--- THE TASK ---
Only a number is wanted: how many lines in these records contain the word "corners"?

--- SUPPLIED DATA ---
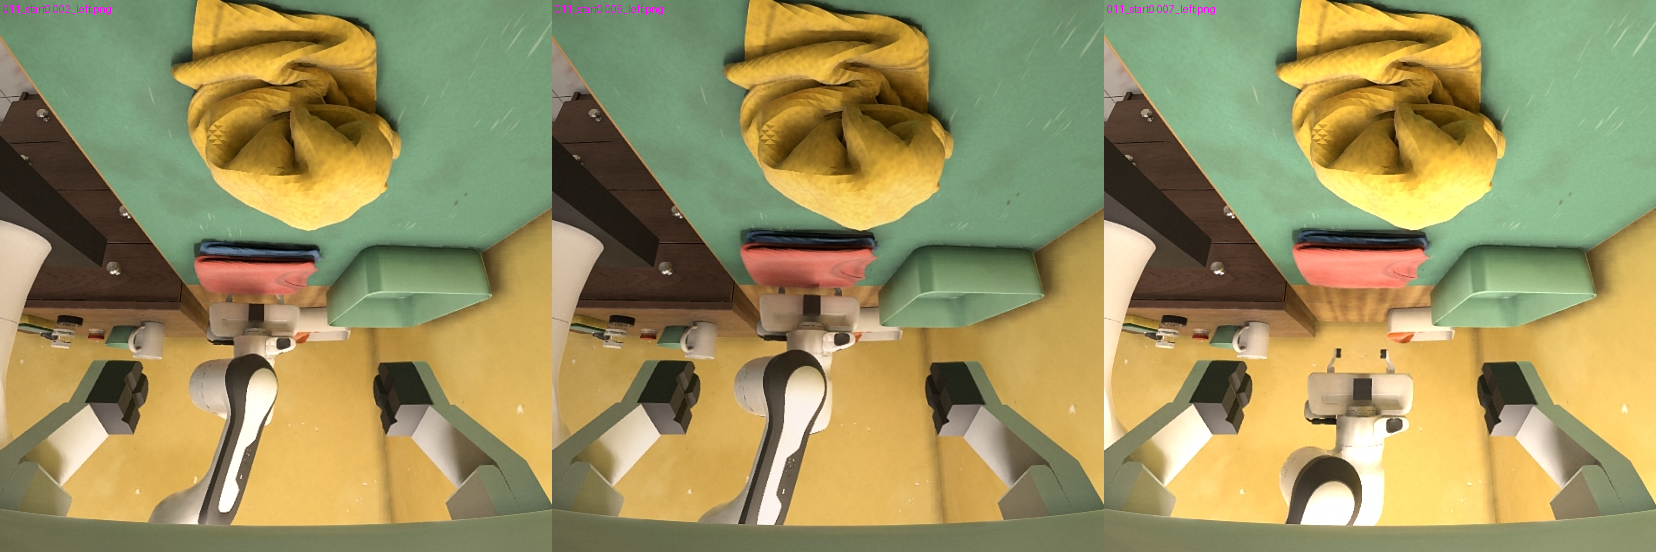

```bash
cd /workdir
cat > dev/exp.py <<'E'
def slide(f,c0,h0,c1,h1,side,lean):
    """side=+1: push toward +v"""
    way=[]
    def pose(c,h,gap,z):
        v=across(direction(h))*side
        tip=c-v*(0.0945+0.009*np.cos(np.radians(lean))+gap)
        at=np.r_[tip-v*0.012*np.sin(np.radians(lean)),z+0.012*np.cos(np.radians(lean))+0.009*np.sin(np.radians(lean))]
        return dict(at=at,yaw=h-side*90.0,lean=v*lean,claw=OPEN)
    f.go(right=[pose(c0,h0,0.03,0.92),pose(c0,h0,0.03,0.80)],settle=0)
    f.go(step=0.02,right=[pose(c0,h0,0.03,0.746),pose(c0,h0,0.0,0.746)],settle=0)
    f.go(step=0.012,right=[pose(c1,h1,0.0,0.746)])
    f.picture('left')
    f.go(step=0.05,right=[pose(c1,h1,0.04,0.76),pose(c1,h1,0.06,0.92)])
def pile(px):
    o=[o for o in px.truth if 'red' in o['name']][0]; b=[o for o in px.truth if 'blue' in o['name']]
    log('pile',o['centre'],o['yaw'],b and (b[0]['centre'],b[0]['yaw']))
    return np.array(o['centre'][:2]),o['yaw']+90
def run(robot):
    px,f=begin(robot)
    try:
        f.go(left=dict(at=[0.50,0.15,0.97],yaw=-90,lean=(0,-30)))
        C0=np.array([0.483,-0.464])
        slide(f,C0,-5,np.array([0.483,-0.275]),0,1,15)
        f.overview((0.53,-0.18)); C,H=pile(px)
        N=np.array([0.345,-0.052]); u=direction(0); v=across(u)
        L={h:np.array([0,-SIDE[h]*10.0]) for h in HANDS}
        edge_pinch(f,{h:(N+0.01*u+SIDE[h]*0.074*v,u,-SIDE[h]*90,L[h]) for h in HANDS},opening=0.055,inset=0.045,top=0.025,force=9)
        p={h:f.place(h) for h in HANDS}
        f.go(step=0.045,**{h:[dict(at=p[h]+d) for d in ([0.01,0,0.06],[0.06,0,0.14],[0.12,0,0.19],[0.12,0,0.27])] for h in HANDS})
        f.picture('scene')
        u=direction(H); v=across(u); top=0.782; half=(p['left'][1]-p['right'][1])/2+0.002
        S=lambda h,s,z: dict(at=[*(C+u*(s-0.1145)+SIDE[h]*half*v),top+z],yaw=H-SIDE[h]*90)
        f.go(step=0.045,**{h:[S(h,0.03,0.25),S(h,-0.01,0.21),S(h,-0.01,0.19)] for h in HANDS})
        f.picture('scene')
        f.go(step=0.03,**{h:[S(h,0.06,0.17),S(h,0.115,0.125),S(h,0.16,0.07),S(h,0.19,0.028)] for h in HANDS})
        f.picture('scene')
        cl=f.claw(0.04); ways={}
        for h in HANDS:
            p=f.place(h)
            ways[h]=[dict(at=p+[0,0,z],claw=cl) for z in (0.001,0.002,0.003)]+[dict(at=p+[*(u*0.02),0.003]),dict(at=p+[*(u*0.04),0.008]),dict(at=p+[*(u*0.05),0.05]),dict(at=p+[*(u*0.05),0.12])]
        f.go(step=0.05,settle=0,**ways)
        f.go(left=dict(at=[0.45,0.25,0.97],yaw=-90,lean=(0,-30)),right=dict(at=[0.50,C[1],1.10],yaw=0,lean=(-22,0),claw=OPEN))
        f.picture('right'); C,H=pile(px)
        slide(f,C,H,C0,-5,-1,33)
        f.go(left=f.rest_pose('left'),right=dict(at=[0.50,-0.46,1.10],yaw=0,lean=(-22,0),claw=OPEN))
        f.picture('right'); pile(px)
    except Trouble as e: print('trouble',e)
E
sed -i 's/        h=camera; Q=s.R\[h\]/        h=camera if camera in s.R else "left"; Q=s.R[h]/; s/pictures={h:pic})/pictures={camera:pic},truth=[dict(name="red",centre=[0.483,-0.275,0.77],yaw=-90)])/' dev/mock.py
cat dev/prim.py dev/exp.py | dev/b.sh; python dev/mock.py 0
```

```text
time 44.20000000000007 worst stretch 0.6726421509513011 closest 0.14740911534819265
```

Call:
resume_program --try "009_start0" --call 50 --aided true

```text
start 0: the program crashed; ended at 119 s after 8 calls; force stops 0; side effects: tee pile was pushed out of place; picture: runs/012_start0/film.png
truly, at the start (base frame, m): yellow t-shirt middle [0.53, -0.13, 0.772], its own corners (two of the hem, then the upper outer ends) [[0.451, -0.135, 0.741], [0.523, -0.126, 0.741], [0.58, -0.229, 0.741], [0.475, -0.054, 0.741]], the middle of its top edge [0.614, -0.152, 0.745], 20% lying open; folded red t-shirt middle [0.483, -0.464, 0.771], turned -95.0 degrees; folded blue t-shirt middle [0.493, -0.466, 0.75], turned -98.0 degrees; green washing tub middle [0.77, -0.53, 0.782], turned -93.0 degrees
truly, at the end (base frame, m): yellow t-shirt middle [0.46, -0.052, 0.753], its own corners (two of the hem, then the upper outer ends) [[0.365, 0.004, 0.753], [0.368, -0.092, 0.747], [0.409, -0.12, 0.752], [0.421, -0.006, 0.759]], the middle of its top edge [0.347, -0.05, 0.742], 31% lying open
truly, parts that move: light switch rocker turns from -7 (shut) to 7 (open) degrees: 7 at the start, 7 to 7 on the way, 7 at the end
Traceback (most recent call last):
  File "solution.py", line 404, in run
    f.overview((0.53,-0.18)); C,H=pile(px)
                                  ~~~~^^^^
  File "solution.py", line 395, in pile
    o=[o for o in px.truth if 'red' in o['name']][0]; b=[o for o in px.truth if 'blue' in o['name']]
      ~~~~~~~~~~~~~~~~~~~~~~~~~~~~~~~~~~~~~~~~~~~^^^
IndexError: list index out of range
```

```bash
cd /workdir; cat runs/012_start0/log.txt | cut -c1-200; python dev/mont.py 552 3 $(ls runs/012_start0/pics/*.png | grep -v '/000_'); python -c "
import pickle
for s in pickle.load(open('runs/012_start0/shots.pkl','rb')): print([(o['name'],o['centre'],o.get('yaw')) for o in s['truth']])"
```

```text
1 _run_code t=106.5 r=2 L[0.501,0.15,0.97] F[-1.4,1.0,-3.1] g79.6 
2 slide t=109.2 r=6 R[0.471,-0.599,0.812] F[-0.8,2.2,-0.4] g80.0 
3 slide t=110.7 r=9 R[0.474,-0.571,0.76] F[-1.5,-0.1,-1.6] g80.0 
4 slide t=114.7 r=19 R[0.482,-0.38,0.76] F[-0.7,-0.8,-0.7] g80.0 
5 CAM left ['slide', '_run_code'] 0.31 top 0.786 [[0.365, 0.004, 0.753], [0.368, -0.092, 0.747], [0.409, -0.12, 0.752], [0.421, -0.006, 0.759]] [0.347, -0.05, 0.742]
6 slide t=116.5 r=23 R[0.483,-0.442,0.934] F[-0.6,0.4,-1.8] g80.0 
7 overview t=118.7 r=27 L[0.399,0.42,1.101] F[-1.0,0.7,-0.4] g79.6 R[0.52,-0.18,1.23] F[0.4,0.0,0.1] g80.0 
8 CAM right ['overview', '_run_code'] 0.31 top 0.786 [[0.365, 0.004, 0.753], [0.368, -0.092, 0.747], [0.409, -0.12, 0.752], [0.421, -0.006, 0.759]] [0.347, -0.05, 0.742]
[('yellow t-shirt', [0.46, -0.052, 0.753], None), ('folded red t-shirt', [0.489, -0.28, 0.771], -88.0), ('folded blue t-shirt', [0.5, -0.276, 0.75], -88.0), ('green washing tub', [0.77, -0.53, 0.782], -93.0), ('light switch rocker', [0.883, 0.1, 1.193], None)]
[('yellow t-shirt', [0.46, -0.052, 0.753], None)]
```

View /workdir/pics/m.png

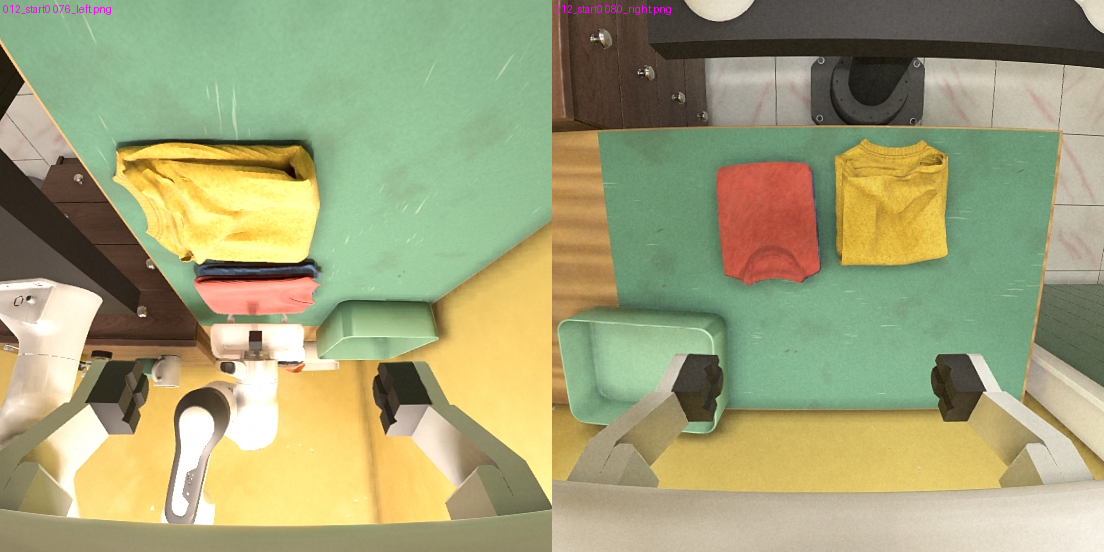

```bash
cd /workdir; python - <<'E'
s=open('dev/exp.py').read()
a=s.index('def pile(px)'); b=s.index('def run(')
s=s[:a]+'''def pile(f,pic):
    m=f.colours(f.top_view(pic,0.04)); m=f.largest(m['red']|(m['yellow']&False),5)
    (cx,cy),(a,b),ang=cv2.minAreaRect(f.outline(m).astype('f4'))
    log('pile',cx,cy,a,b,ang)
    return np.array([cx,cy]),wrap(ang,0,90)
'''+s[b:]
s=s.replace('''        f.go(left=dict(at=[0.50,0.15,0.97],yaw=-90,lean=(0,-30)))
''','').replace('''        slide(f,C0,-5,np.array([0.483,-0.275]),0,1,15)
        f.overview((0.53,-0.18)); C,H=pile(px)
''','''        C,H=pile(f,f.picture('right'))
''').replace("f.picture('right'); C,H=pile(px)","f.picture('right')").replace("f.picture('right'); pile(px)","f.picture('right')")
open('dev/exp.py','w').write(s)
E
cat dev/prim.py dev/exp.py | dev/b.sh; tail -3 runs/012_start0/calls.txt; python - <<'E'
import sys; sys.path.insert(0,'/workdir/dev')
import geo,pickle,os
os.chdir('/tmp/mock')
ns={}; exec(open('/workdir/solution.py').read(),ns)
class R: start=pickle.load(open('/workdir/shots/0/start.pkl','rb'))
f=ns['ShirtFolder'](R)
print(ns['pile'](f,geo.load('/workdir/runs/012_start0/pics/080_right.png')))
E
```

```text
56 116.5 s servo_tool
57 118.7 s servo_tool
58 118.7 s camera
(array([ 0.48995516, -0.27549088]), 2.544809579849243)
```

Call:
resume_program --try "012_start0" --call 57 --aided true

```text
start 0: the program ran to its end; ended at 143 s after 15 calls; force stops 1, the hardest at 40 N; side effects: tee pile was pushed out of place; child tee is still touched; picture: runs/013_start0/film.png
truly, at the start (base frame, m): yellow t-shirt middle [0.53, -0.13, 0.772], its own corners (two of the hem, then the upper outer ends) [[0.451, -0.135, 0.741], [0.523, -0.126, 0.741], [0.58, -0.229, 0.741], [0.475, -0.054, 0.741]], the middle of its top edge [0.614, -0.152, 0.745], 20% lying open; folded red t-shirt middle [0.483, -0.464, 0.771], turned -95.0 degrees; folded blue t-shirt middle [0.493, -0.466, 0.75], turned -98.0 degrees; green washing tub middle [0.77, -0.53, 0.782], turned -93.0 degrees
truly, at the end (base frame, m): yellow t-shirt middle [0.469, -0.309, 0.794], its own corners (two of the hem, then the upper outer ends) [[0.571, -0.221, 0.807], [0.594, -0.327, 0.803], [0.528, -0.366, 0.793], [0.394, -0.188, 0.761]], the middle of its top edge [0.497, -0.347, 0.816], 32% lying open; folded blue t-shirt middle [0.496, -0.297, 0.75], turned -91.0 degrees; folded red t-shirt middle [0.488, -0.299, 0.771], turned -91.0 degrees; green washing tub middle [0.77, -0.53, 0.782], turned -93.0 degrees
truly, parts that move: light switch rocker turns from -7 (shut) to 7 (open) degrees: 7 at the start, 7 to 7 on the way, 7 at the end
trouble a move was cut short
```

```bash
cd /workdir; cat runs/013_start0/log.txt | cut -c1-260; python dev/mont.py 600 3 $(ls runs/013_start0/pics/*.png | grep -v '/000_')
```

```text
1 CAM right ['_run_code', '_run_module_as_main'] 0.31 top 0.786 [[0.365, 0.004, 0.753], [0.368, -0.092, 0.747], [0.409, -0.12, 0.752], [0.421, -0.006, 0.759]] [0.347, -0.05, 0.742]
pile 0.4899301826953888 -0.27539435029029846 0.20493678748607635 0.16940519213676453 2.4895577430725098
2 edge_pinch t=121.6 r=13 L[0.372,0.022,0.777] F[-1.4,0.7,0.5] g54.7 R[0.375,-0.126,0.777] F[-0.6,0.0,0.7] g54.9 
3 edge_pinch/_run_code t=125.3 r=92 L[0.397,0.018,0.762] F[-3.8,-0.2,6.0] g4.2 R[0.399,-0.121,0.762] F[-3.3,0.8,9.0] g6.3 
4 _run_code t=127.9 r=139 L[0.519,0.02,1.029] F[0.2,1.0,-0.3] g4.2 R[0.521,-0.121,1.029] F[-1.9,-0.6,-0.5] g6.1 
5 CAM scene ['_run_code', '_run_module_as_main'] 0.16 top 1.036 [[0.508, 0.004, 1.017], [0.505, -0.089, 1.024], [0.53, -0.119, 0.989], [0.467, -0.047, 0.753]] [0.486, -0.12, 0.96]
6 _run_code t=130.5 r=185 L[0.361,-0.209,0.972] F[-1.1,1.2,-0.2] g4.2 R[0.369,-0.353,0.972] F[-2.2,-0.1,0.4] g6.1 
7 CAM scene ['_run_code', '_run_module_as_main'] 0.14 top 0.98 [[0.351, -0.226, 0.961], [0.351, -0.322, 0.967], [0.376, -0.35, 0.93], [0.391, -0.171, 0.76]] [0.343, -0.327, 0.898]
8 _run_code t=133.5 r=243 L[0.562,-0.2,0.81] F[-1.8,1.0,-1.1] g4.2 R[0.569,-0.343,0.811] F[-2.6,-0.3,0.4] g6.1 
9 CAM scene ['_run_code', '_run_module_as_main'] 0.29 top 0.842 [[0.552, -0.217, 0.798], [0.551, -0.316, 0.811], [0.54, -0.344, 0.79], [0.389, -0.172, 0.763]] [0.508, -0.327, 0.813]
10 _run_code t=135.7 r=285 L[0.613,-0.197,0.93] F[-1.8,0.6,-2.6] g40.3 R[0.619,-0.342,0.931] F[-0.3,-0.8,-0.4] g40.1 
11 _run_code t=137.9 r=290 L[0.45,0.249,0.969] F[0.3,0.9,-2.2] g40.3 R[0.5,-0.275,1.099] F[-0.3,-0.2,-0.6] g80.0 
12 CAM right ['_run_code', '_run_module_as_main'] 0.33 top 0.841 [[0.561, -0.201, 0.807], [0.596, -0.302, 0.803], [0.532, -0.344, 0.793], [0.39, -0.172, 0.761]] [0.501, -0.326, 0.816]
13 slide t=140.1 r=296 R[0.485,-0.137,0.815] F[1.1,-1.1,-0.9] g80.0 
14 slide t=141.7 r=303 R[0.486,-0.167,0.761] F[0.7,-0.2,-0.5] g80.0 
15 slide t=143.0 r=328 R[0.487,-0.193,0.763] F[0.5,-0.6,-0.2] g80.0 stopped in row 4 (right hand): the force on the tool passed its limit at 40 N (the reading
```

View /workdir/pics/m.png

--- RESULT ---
4